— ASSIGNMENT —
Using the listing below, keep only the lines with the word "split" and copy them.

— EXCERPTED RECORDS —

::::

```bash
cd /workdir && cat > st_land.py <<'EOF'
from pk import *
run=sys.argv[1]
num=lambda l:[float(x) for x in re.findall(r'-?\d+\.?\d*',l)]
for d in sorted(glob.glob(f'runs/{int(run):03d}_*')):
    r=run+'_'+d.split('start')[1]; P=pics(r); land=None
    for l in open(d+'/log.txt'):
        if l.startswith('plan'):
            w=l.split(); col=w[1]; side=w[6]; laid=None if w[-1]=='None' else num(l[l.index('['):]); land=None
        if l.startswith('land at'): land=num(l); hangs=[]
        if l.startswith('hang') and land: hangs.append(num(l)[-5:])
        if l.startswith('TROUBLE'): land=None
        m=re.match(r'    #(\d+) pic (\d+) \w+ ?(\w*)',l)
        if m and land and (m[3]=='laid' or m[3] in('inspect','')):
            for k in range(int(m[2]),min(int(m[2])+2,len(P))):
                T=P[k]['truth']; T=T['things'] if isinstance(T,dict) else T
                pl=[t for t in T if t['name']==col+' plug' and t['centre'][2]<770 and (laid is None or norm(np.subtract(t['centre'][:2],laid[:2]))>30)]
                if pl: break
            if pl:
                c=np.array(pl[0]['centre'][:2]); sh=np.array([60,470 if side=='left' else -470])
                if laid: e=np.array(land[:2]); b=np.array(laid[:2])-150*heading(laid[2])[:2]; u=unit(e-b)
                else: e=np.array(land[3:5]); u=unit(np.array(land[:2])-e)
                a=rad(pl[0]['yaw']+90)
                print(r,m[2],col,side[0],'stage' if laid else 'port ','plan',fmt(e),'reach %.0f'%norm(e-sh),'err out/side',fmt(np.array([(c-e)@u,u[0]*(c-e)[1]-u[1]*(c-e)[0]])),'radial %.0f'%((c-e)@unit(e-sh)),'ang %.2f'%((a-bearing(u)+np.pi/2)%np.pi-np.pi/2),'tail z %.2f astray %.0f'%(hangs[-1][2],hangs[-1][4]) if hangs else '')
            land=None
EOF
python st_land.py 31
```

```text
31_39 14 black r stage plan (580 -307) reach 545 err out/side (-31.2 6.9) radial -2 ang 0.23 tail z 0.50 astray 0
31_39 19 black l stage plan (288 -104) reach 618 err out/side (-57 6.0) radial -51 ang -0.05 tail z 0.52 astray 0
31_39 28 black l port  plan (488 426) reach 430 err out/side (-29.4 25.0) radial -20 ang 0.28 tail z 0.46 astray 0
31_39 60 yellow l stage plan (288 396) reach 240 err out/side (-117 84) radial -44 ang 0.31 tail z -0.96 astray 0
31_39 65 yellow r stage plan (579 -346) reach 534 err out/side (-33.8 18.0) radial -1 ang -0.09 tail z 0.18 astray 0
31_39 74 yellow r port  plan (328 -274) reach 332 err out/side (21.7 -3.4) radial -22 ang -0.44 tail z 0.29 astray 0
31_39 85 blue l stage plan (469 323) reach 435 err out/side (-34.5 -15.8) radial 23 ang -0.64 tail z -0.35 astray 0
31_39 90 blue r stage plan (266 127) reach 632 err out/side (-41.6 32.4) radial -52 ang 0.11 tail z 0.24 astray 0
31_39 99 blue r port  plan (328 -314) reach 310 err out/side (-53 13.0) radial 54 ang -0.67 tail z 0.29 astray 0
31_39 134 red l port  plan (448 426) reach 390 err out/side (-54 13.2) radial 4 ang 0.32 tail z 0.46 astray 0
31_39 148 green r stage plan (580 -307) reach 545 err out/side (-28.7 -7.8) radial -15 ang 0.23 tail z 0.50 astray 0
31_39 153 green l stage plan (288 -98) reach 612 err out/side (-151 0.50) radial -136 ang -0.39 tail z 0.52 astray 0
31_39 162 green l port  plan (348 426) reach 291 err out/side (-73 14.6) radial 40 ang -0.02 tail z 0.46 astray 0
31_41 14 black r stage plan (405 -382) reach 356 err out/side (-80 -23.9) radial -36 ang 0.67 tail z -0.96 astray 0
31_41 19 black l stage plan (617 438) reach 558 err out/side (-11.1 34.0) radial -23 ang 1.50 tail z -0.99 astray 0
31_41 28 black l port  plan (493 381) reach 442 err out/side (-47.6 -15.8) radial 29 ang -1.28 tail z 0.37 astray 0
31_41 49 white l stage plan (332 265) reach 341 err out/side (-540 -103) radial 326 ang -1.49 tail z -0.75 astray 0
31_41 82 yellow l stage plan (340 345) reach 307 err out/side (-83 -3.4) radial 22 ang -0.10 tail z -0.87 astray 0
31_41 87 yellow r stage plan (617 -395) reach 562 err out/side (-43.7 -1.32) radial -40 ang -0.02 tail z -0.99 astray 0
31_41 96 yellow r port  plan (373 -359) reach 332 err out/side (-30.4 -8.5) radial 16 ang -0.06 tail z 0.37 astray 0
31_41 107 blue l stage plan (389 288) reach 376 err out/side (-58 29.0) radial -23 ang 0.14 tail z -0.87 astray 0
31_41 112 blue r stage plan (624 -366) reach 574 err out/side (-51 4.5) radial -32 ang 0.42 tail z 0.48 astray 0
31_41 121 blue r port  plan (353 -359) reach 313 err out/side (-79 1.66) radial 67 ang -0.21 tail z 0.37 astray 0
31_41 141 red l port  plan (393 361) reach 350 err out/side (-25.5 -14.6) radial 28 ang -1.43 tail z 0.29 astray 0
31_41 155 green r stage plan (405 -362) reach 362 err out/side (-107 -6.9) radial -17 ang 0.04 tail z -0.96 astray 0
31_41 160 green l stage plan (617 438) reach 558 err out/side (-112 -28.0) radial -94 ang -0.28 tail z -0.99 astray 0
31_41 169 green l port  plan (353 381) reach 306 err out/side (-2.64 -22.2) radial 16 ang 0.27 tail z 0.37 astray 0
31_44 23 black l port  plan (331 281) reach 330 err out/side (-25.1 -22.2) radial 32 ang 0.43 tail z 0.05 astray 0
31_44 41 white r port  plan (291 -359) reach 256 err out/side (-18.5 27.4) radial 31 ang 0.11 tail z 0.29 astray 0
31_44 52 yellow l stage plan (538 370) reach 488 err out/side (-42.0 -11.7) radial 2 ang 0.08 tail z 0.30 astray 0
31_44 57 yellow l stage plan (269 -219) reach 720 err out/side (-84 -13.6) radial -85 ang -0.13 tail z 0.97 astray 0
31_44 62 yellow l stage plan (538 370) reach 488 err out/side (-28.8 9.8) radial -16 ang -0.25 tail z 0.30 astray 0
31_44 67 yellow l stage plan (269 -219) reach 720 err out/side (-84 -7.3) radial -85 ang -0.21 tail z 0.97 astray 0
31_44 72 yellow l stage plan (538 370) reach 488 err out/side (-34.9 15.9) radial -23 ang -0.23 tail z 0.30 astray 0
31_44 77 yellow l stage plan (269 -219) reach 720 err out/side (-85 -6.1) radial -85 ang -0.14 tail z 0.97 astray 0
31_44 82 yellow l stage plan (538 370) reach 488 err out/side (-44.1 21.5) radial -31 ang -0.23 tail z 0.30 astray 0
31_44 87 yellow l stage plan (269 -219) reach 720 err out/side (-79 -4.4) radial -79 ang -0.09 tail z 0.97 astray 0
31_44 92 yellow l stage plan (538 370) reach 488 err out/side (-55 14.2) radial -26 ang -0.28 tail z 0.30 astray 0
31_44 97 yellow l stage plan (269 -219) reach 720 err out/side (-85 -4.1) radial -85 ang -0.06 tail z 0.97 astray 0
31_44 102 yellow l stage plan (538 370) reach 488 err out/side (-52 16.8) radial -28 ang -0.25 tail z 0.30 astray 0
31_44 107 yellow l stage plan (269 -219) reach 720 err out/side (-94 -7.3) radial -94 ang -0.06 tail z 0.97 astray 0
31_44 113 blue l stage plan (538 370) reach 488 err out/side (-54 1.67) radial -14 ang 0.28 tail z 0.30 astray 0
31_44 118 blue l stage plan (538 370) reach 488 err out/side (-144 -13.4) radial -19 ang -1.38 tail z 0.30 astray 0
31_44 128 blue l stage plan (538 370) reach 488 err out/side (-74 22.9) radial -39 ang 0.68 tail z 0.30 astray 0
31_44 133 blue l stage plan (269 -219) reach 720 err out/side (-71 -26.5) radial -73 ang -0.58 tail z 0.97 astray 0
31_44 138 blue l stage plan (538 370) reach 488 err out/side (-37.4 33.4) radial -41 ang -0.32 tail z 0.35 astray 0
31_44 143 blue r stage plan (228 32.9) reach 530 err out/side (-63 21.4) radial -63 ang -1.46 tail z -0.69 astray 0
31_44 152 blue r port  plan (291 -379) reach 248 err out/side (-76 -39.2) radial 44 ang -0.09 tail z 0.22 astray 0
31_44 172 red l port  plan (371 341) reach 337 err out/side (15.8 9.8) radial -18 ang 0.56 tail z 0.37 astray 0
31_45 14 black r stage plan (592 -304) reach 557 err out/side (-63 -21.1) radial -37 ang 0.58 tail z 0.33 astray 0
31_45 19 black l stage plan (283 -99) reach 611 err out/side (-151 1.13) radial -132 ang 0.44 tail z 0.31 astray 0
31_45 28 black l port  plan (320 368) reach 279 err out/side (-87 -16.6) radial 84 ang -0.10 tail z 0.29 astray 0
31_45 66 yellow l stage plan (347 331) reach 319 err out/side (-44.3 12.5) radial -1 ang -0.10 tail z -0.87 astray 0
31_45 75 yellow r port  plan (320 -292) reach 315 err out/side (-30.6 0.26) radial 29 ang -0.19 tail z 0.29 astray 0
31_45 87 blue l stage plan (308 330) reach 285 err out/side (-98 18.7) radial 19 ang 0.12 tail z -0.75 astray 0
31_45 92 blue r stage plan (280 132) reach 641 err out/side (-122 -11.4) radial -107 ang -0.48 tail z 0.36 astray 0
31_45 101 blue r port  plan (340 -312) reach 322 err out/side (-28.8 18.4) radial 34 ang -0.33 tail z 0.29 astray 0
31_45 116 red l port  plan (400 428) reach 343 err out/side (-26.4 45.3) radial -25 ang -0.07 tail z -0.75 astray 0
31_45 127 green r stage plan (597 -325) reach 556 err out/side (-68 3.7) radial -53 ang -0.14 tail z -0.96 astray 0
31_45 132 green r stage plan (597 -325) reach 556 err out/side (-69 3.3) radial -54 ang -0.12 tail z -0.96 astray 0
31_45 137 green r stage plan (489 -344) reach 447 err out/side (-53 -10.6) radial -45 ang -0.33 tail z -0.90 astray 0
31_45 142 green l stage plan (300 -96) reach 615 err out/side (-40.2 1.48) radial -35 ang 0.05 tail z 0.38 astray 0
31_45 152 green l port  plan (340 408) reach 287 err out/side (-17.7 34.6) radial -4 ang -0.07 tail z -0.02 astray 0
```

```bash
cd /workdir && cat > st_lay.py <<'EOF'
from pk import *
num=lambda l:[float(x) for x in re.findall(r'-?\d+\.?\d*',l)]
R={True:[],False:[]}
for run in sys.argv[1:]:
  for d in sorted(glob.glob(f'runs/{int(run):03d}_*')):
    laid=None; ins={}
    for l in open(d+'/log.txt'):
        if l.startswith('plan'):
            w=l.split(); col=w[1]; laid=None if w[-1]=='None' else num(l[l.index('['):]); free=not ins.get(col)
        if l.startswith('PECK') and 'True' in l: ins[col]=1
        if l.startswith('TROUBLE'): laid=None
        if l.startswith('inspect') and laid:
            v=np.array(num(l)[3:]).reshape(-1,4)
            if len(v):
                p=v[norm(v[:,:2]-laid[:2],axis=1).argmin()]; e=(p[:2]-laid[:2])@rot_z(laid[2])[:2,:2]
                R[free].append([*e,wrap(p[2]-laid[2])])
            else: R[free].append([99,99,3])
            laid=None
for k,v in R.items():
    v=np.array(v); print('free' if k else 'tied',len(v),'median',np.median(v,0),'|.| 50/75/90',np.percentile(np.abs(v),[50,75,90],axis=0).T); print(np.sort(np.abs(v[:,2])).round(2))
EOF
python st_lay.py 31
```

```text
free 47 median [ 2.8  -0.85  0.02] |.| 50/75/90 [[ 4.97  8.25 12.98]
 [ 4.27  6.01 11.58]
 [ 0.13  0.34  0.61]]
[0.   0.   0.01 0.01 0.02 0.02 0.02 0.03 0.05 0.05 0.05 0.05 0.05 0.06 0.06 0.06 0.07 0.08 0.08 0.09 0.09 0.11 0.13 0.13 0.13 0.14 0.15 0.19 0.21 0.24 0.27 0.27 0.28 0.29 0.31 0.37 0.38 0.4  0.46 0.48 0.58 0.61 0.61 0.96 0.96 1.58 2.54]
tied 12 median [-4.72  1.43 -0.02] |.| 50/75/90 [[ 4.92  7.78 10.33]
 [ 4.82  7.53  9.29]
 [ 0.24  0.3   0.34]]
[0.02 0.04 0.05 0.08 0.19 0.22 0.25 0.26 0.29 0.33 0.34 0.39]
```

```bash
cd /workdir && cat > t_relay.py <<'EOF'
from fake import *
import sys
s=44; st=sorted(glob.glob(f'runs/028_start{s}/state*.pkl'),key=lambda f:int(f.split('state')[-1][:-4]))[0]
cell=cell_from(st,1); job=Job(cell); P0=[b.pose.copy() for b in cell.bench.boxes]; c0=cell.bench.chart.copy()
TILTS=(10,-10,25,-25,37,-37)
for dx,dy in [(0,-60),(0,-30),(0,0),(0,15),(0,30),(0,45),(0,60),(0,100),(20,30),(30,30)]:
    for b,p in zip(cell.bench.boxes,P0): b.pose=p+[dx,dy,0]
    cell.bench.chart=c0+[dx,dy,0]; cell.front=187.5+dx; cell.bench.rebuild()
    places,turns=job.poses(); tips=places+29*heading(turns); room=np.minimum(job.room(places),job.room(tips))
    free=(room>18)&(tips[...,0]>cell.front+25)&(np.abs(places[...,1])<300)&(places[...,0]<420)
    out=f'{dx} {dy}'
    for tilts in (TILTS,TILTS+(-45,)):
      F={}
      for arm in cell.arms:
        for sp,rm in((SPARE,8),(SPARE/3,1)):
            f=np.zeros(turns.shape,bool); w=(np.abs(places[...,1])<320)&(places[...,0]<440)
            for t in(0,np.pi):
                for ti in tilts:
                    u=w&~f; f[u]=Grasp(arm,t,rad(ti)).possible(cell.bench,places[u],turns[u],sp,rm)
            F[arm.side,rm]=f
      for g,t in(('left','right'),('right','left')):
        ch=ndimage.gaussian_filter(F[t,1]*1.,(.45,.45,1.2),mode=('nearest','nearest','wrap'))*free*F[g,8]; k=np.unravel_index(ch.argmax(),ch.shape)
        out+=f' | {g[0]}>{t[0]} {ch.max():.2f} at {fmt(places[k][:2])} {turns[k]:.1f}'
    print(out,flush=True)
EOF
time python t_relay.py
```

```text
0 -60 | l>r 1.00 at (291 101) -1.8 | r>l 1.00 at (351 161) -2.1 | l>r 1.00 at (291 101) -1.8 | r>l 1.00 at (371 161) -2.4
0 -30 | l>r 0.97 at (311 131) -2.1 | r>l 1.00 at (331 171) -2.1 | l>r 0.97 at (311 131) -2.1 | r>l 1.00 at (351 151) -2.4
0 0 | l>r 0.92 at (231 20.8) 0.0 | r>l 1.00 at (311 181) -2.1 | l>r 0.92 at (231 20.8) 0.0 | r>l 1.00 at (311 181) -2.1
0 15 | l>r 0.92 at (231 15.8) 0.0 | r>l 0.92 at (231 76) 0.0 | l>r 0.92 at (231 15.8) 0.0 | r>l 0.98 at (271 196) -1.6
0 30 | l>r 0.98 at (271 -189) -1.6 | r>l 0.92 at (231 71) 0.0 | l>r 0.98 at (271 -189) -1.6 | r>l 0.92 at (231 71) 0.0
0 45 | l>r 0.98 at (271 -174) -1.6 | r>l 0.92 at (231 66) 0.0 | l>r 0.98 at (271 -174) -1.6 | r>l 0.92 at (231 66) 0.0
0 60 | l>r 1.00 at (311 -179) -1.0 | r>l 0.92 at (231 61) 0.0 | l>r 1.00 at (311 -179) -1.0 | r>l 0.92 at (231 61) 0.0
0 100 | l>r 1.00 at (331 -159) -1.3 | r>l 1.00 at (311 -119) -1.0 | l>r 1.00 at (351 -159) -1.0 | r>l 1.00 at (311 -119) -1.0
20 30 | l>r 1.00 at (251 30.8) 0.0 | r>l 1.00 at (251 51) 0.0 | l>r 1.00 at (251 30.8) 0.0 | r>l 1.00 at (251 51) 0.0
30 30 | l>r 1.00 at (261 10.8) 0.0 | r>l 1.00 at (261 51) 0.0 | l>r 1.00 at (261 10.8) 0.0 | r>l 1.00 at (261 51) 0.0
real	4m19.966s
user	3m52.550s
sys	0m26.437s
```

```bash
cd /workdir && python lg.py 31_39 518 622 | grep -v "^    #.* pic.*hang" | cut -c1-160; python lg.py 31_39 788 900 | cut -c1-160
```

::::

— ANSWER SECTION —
    r=run+'_'+d.split('start')[1]; P=pics(r); land=None
            w=l.split(); col=w[1]; side=w[6]; laid=None if w[-1]=='None' else num(l[l.index('['):]); land=None
            w=l.split(); col=w[1]; laid=None if w[-1]=='None' else num(l[l.index('['):]); free=not ins.get(col)
s=44; st=sorted(glob.glob(f'runs/028_start{s}/state*.pkl'),key=lambda f:int(f.split('state')[-1][:-4]))[0]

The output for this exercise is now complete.